Times: Hendrix’s ‘Auntie Delores’ passes away at 92

When an infant Jimi Hendrix’s parents had no place to live, Delores Hamm took them into her Yesler Terrace home. As he grew up, she continued to be a mother figure to him, according to an obituary in the Seattle Times.

He moved in with her again to attend Horace Mann Elementary on Cherry St, and often wrote letters to her as he grew up.

Hamm died Tuesday at the age of 92.

From the Seattle Times:

For Hendrix, whose childhood was marked by poverty and neglect, Ms. Hamm was a pillar of stability. She was the sister of Hendrix’s mother, and he called her “Auntie Delores.”

Ms. Hamm nicknamed Hendrix “Buster,” by which he was known growing up, because he reminded her of the cartoon character Buster Brown.
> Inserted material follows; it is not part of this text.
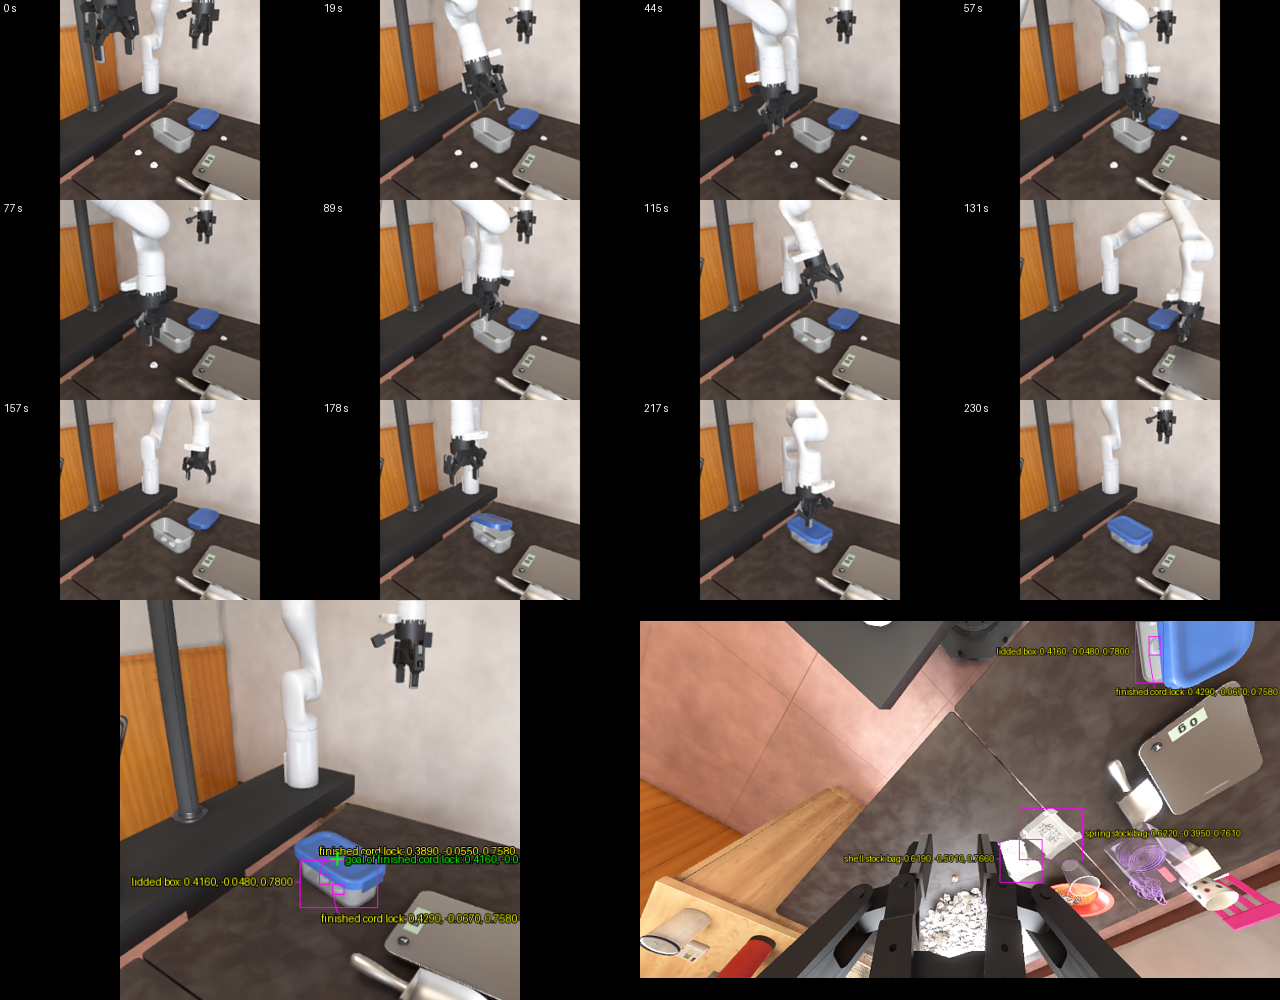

Ms. Hamm also took in Hendrix’s parents, Al and Lucille, when they had no place to live after Jimi was born in 1942. They all lived in her apartment at Yesler Terrace.

Hendrix lived again with Ms. Hamm in 1949, when he entered second grade at Horace Mann Elementary School.

Along with Hendrix’s maternal and paternal grandmothers, a friend name Dorothy Harding and a few other people in the neighborhood, Ms. Hamm served as one of the only real parent-figures the guitarist ever had. He often wrote letters to “Auntie Delores” when he grew up.